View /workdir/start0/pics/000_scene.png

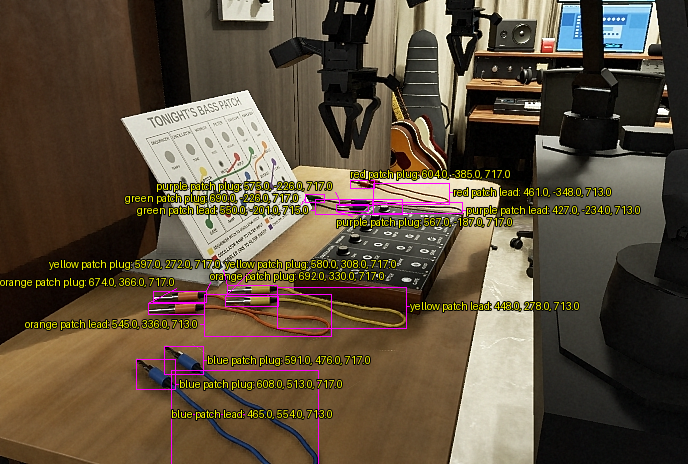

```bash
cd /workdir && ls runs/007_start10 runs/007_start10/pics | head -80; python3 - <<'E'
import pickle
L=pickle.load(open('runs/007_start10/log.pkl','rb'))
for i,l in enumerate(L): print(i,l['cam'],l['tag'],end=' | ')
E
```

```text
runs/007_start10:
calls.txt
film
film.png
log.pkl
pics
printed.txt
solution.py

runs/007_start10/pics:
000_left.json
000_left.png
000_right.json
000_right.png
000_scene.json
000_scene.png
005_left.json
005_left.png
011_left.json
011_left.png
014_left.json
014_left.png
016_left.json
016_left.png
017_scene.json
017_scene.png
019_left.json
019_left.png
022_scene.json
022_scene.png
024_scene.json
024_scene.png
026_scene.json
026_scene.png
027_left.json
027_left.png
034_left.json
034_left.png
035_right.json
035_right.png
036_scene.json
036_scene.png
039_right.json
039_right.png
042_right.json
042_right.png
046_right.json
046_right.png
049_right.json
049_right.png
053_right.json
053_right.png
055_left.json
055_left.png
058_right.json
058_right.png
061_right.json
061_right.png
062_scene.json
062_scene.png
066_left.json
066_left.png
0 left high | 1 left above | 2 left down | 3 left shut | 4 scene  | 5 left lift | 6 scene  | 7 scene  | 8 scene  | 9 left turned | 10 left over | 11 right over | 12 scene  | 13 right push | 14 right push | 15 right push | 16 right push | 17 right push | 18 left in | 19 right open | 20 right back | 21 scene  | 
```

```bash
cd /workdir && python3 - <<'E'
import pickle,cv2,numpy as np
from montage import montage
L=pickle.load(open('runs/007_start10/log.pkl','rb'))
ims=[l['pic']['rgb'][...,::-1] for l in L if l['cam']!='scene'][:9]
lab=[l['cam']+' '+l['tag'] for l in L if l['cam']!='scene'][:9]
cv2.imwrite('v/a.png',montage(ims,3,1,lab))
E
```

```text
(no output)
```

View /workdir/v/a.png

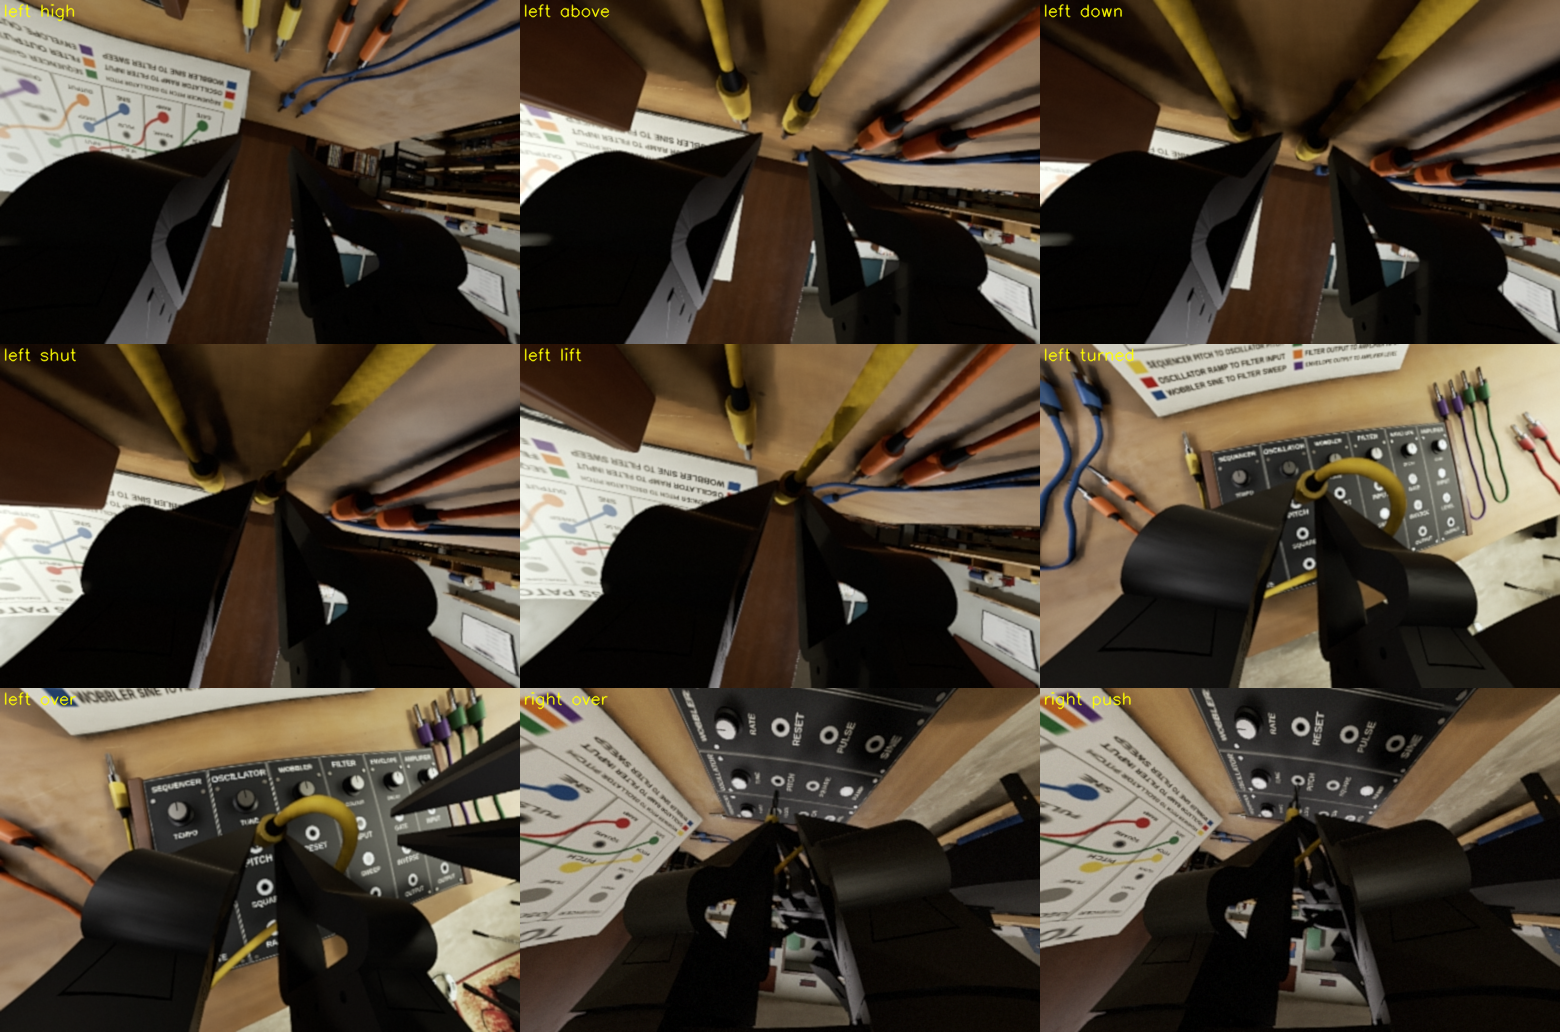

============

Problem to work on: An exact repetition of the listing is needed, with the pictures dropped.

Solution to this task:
View /workdir/start0/pics/000_scene.png


```bash
cd /workdir && ls runs/007_start10 runs/007_start10/pics | head -80; python3 - <<'E'
import pickle
L=pickle.load(open('runs/007_start10/log.pkl','rb'))
for i,l in enumerate(L): print(i,l['cam'],l['tag'],end=' | ')
E
```

```text
runs/007_start10:
calls.txt
film
film.png
log.pkl
pics
printed.txt
solution.py

runs/007_start10/pics:
000_left.json
000_left.png
000_right.json
000_right.png
000_scene.json
000_scene.png
005_left.json
005_left.png
011_left.json
011_left.png
014_left.json
014_left.png
016_left.json
016_left.png
017_scene.json
017_scene.png
019_left.json
019_left.png
022_scene.json
022_scene.png
024_scene.json
024_scene.png
026_scene.json
026_scene.png
027_left.json
027_left.png
034_left.json
034_left.png
035_right.json
035_right.png
036_scene.json
036_scene.png
039_right.json
039_right.png
042_right.json
042_right.png
046_right.json
046_right.png
049_right.json
049_right.png
053_right.json
053_right.png
055_left.json
055_left.png
058_right.json
058_right.png
061_right.json
061_right.png
062_scene.json
062_scene.png
066_left.json
066_left.png
0 left high | 1 left above | 2 left down | 3 left shut | 4 scene  | 5 left lift | 6 scene  | 7 scene  | 8 scene  | 9 left turned | 10 left over | 11 right over | 12 scene  | 13 right push | 14 right push | 15 right push | 16 right push | 17 right push | 18 left in | 19 right open | 20 right back | 21 scene  | 
```

```bash
cd /workdir && python3 - <<'E'
import pickle,cv2,numpy as np
from montage import montage
L=pickle.load(open('runs/007_start10/log.pkl','rb'))
ims=[l['pic']['rgb'][...,::-1] for l in L if l['cam']!='scene'][:9]
lab=[l['cam']+' '+l['tag'] for l in L if l['cam']!='scene'][:9]
cv2.imwrite('v/a.png',montage(ims,3,1,lab))
E
```

```text
(no output)
```

View /workdir/v/a.png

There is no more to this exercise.